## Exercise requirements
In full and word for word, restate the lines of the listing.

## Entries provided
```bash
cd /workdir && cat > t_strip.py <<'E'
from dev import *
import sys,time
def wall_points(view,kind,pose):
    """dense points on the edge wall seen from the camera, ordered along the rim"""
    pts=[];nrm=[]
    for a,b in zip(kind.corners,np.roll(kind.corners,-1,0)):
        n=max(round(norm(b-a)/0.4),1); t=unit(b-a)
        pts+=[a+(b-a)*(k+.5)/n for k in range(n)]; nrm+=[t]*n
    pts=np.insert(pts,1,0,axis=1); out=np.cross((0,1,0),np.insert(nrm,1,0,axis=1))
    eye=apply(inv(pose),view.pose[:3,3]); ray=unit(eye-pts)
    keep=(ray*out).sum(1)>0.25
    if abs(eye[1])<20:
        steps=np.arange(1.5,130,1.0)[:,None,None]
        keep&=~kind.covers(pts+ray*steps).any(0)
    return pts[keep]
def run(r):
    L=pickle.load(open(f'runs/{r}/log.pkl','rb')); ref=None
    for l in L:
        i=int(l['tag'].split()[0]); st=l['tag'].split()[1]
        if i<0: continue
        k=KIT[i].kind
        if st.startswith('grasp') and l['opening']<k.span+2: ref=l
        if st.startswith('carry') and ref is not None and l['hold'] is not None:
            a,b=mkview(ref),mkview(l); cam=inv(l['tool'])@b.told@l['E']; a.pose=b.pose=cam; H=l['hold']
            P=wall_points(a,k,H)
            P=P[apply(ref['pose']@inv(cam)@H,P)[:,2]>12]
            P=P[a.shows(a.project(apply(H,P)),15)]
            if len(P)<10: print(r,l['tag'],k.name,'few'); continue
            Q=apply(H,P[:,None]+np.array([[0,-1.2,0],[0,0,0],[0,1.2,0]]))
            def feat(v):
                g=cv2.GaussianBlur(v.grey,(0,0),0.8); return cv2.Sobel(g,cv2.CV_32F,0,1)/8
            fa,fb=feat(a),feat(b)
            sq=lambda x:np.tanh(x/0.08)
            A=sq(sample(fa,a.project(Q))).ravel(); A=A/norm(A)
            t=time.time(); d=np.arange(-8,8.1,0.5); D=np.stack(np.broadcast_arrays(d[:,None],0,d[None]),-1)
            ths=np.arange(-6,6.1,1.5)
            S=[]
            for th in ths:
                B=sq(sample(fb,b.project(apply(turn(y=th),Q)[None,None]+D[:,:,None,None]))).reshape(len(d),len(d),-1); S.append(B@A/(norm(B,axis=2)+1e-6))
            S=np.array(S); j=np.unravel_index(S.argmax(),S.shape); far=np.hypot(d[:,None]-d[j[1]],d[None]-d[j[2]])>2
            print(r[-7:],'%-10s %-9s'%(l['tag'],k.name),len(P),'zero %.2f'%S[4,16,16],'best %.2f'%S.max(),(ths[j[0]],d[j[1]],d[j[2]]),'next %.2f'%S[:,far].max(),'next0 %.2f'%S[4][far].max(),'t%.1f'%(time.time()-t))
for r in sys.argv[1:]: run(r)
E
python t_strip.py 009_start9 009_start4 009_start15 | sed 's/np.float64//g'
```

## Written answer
```bash
cd /workdir && cat > t_strip.py <<'E'
from dev import *
import sys,time
def wall_points(view,kind,pose):
    """dense points on the edge wall seen from the camera, ordered along the rim"""
    pts=[];nrm=[]
    for a,b in zip(kind.corners,np.roll(kind.corners,-1,0)):
        n=max(round(norm(b-a)/0.4),1); t=unit(b-a)
        pts+=[a+(b-a)*(k+.5)/n for k in range(n)]; nrm+=[t]*n
    pts=np.insert(pts,1,0,axis=1); out=np.cross((0,1,0),np.insert(nrm,1,0,axis=1))
    eye=apply(inv(pose),view.pose[:3,3]); ray=unit(eye-pts)
    keep=(ray*out).sum(1)>0.25
    if abs(eye[1])<20:
        steps=np.arange(1.5,130,1.0)[:,None,None]
        keep&=~kind.covers(pts+ray*steps).any(0)
    return pts[keep]
def run(r):
    L=pickle.load(open(f'runs/{r}/log.pkl','rb')); ref=None
    for l in L:
        i=int(l['tag'].split()[0]); st=l['tag'].split()[1]
        if i<0: continue
        k=KIT[i].kind
        if st.startswith('grasp') and l['opening']<k.span+2: ref=l
        if st.startswith('carry') and ref is not None and l['hold'] is not None:
            a,b=mkview(ref),mkview(l); cam=inv(l['tool'])@b.told@l['E']; a.pose=b.pose=cam; H=l['hold']
            P=wall_points(a,k,H)
            P=P[apply(ref['pose']@inv(cam)@H,P)[:,2]>12]
            P=P[a.shows(a.project(apply(H,P)),15)]
            if len(P)<10: print(r,l['tag'],k.name,'few'); continue
            Q=apply(H,P[:,None]+np.array([[0,-1.2,0],[0,0,0],[0,1.2,0]]))
            def feat(v):
                g=cv2.GaussianBlur(v.grey,(0,0),0.8); return cv2.Sobel(g,cv2.CV_32F,0,1)/8
            fa,fb=feat(a),feat(b)
            sq=lambda x:np.tanh(x/0.08)
            A=sq(sample(fa,a.project(Q))).ravel(); A=A/norm(A)
            t=time.time(); d=np.arange(-8,8.1,0.5); D=np.stack(np.broadcast_arrays(d[:,None],0,d[None]),-1)
            ths=np.arange(-6,6.1,1.5)
            S=[]
            for th in ths:
                B=sq(sample(fb,b.project(apply(turn(y=th),Q)[None,None]+D[:,:,None,None]))).reshape(len(d),len(d),-1); S.append(B@A/(norm(B,axis=2)+1e-6))
            S=np.array(S); j=np.unravel_index(S.argmax(),S.shape); far=np.hypot(d[:,None]-d[j[1]],d[None]-d[j[2]])>2
            print(r[-7:],'%-10s %-9s'%(l['tag'],k.name),len(P),'zero %.2f'%S[4,16,16],'best %.2f'%S.max(),(ths[j[0]],d[j[1]],d[j[2]]),'next %.2f'%S[:,far].max(),'next0 %.2f'%S[4][far].max(),'t%.1f'%(time.time()-t))
for r in sys.argv[1:]: run(r)
E
python t_strip.py 009_start9 009_start4 009_start15 | sed 's/np.float64//g'
```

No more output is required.